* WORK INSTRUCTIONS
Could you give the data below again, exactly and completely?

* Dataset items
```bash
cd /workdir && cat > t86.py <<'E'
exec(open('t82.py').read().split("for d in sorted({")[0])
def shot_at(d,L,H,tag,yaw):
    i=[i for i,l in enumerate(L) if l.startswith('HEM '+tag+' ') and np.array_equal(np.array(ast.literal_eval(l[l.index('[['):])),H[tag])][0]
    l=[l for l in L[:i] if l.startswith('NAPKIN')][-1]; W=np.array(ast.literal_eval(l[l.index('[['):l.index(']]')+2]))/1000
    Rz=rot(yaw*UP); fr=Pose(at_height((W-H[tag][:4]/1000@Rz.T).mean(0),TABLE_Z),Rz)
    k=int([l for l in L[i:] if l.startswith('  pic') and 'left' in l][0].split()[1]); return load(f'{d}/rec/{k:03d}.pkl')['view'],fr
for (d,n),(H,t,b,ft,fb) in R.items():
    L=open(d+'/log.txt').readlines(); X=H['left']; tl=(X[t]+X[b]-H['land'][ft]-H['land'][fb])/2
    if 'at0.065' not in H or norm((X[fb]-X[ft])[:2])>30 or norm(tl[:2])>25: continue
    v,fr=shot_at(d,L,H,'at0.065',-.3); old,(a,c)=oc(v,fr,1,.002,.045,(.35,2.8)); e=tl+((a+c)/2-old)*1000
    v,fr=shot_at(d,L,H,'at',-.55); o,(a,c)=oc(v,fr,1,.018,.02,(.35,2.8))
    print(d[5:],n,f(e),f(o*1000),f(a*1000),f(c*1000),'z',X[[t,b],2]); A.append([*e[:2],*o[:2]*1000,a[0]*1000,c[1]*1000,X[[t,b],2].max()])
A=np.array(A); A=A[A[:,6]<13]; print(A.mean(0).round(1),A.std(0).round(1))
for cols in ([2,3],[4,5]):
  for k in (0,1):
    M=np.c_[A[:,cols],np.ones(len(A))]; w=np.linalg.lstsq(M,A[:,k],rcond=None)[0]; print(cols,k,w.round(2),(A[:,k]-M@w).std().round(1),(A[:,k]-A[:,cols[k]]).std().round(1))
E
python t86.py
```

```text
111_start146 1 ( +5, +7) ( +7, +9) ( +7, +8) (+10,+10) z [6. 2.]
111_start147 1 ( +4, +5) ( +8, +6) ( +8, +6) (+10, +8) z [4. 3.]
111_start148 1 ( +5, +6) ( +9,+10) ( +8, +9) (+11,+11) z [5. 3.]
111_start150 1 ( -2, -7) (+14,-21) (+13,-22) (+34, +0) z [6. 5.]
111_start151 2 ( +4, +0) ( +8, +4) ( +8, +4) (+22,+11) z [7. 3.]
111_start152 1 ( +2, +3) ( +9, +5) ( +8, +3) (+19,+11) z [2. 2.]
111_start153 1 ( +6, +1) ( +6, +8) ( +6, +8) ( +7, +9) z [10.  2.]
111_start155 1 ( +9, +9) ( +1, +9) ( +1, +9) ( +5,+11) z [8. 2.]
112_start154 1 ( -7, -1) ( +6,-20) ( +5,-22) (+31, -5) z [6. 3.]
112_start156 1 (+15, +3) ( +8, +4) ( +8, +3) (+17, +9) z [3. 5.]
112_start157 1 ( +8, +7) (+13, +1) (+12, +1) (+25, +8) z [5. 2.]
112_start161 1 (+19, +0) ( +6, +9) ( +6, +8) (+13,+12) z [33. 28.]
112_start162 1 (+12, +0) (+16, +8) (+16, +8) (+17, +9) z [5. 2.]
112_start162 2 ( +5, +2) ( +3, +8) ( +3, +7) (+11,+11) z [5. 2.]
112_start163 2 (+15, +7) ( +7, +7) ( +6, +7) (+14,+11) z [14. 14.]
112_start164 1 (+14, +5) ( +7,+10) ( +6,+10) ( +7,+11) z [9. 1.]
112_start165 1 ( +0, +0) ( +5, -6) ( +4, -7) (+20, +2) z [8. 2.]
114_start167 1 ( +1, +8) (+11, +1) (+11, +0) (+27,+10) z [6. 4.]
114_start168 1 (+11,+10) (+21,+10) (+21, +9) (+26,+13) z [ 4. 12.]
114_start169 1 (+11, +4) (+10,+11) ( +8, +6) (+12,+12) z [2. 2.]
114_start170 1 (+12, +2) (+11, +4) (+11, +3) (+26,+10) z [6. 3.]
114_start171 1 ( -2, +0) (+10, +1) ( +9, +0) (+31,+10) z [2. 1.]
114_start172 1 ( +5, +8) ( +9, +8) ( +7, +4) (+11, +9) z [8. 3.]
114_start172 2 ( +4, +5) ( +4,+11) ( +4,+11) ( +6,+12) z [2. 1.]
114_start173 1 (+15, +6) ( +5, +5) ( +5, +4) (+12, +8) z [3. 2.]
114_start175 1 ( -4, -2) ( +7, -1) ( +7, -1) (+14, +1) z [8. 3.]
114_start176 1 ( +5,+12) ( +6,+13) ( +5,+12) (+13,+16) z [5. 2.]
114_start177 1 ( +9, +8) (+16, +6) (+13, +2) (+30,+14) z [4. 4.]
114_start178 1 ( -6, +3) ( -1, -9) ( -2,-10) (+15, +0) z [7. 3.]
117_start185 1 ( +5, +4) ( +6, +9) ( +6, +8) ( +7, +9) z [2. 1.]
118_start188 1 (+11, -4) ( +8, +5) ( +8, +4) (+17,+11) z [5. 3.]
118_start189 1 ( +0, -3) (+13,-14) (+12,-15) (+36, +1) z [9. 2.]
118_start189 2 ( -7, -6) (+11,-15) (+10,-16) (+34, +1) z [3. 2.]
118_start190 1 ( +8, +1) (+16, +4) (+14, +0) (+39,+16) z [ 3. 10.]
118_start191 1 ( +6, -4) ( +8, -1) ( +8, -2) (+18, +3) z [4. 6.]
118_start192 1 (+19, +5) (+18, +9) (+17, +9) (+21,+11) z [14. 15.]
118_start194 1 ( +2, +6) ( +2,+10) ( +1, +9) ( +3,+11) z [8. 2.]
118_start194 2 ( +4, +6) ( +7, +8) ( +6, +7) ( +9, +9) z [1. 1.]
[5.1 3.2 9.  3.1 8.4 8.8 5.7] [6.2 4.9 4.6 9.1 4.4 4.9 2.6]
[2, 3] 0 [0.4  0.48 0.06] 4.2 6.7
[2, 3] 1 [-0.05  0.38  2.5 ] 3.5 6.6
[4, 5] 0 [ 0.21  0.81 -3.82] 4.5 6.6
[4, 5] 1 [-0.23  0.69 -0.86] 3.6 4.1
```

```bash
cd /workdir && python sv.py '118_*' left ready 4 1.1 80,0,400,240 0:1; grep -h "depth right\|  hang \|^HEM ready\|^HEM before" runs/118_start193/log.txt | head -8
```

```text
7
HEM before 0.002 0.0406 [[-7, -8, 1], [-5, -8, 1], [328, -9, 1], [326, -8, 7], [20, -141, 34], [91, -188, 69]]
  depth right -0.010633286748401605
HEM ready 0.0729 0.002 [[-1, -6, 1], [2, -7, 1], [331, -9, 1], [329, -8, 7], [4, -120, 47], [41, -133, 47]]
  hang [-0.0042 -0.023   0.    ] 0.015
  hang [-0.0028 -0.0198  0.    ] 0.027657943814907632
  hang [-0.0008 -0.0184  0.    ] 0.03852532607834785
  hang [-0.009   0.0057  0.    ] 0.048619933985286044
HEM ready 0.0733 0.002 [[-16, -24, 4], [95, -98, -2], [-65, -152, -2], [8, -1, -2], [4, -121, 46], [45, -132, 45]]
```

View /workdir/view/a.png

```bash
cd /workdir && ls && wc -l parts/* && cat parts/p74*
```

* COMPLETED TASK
```bash
cd /workdir && cat > t86.py <<'E'
exec(open('t82.py').read().split("for d in sorted({")[0])
def shot_at(d,L,H,tag,yaw):
    i=[i for i,l in enumerate(L) if l.startswith('HEM '+tag+' ') and np.array_equal(np.array(ast.literal_eval(l[l.index('[['):])),H[tag])][0]
    l=[l for l in L[:i] if l.startswith('NAPKIN')][-1]; W=np.array(ast.literal_eval(l[l.index('[['):l.index(']]')+2]))/1000
    Rz=rot(yaw*UP); fr=Pose(at_height((W-H[tag][:4]/1000@Rz.T).mean(0),TABLE_Z),Rz)
    k=int([l for l in L[i:] if l.startswith('  pic') and 'left' in l][0].split()[1]); return load(f'{d}/rec/{k:03d}.pkl')['view'],fr
for (d,n),(H,t,b,ft,fb) in R.items():
    L=open(d+'/log.txt').readlines(); X=H['left']; tl=(X[t]+X[b]-H['land'][ft]-H['land'][fb])/2
    if 'at0.065' not in H or norm((X[fb]-X[ft])[:2])>30 or norm(tl[:2])>25: continue
    v,fr=shot_at(d,L,H,'at0.065',-.3); old,(a,c)=oc(v,fr,1,.002,.045,(.35,2.8)); e=tl+((a+c)/2-old)*1000
    v,fr=shot_at(d,L,H,'at',-.55); o,(a,c)=oc(v,fr,1,.018,.02,(.35,2.8))
    print(d[5:],n,f(e),f(o*1000),f(a*1000),f(c*1000),'z',X[[t,b],2]); A.append([*e[:2],*o[:2]*1000,a[0]*1000,c[1]*1000,X[[t,b],2].max()])
A=np.array(A); A=A[A[:,6]<13]; print(A.mean(0).round(1),A.std(0).round(1))
for cols in ([2,3],[4,5]):
  for k in (0,1):
    M=np.c_[A[:,cols],np.ones(len(A))]; w=np.linalg.lstsq(M,A[:,k],rcond=None)[0]; print(cols,k,w.round(2),(A[:,k]-M@w).std().round(1),(A[:,k]-A[:,cols[k]]).std().round(1))
E
python t86.py
```

```text
111_start146 1 ( +5, +7) ( +7, +9) ( +7, +8) (+10,+10) z [6. 2.]
111_start147 1 ( +4, +5) ( +8, +6) ( +8, +6) (+10, +8) z [4. 3.]
111_start148 1 ( +5, +6) ( +9,+10) ( +8, +9) (+11,+11) z [5. 3.]
111_start150 1 ( -2, -7) (+14,-21) (+13,-22) (+34, +0) z [6. 5.]
111_start151 2 ( +4, +0) ( +8, +4) ( +8, +4) (+22,+11) z [7. 3.]
111_start152 1 ( +2, +3) ( +9, +5) ( +8, +3) (+19,+11) z [2. 2.]
111_start153 1 ( +6, +1) ( +6, +8) ( +6, +8) ( +7, +9) z [10.  2.]
111_start155 1 ( +9, +9) ( +1, +9) ( +1, +9) ( +5,+11) z [8. 2.]
112_start154 1 ( -7, -1) ( +6,-20) ( +5,-22) (+31, -5) z [6. 3.]
112_start156 1 (+15, +3) ( +8, +4) ( +8, +3) (+17, +9) z [3. 5.]
112_start157 1 ( +8, +7) (+13, +1) (+12, +1) (+25, +8) z [5. 2.]
112_start161 1 (+19, +0) ( +6, +9) ( +6, +8) (+13,+12) z [33. 28.]
112_start162 1 (+12, +0) (+16, +8) (+16, +8) (+17, +9) z [5. 2.]
112_start162 2 ( +5, +2) ( +3, +8) ( +3, +7) (+11,+11) z [5. 2.]
112_start163 2 (+15, +7) ( +7, +7) ( +6, +7) (+14,+11) z [14. 14.]
112_start164 1 (+14, +5) ( +7,+10) ( +6,+10) ( +7,+11) z [9. 1.]
112_start165 1 ( +0, +0) ( +5, -6) ( +4, -7) (+20, +2) z [8. 2.]
114_start167 1 ( +1, +8) (+11, +1) (+11, +0) (+27,+10) z [6. 4.]
114_start168 1 (+11,+10) (+21,+10) (+21, +9) (+26,+13) z [ 4. 12.]
114_start169 1 (+11, +4) (+10,+11) ( +8, +6) (+12,+12) z [2. 2.]
114_start170 1 (+12, +2) (+11, +4) (+11, +3) (+26,+10) z [6. 3.]
114_start171 1 ( -2, +0) (+10, +1) ( +9, +0) (+31,+10) z [2. 1.]
114_start172 1 ( +5, +8) ( +9, +8) ( +7, +4) (+11, +9) z [8. 3.]
114_start172 2 ( +4, +5) ( +4,+11) ( +4,+11) ( +6,+12) z [2. 1.]
114_start173 1 (+15, +6) ( +5, +5) ( +5, +4) (+12, +8) z [3. 2.]
114_start175 1 ( -4, -2) ( +7, -1) ( +7, -1) (+14, +1) z [8. 3.]
114_start176 1 ( +5,+12) ( +6,+13) ( +5,+12) (+13,+16) z [5. 2.]
114_start177 1 ( +9, +8) (+16, +6) (+13, +2) (+30,+14) z [4. 4.]
114_start178 1 ( -6, +3) ( -1, -9) ( -2,-10) (+15, +0) z [7. 3.]
117_start185 1 ( +5, +4) ( +6, +9) ( +6, +8) ( +7, +9) z [2. 1.]
118_start188 1 (+11, -4) ( +8, +5) ( +8, +4) (+17,+11) z [5. 3.]
118_start189 1 ( +0, -3) (+13,-14) (+12,-15) (+36, +1) z [9. 2.]
118_start189 2 ( -7, -6) (+11,-15) (+10,-16) (+34, +1) z [3. 2.]
118_start190 1 ( +8, +1) (+16, +4) (+14, +0) (+39,+16) z [ 3. 10.]
118_start191 1 ( +6, -4) ( +8, -1) ( +8, -2) (+18, +3) z [4. 6.]
118_start192 1 (+19, +5) (+18, +9) (+17, +9) (+21,+11) z [14. 15.]
118_start194 1 ( +2, +6) ( +2,+10) ( +1, +9) ( +3,+11) z [8. 2.]
118_start194 2 ( +4, +6) ( +7, +8) ( +6, +7) ( +9, +9) z [1. 1.]
[5.1 3.2 9.  3.1 8.4 8.8 5.7] [6.2 4.9 4.6 9.1 4.4 4.9 2.6]
[2, 3] 0 [0.4  0.48 0.06] 4.2 6.7
[2, 3] 1 [-0.05  0.38  2.5 ] 3.5 6.6
[4, 5] 0 [ 0.21  0.81 -3.82] 4.5 6.6
[4, 5] 1 [-0.23  0.69 -0.86] 3.6 4.1
```

```bash
cd /workdir && python sv.py '118_*' left ready 4 1.1 80,0,400,240 0:1; grep -h "depth right\|  hang \|^HEM ready\|^HEM before" runs/118_start193/log.txt | head -8
```

```text
7
HEM before 0.002 0.0406 [[-7, -8, 1], [-5, -8, 1], [328, -9, 1], [326, -8, 7], [20, -141, 34], [91, -188, 69]]
  depth right -0.010633286748401605
HEM ready 0.0729 0.002 [[-1, -6, 1], [2, -7, 1], [331, -9, 1], [329, -8, 7], [4, -120, 47], [41, -133, 47]]
  hang [-0.0042 -0.023   0.    ] 0.015
  hang [-0.0028 -0.0198  0.    ] 0.027657943814907632
  hang [-0.0008 -0.0184  0.    ] 0.03852532607834785
  hang [-0.009   0.0057  0.    ] 0.048619933985286044
HEM ready 0.0733 0.002 [[-16, -24, 4], [95, -98, -2], [-65, -152, -2], [8, -1, -2], [4, -121, 46], [45, -132, 45]]
```

View /workdir/view/a.png

```bash
cd /workdir && ls && wc -l parts/* && cat parts/p74*
```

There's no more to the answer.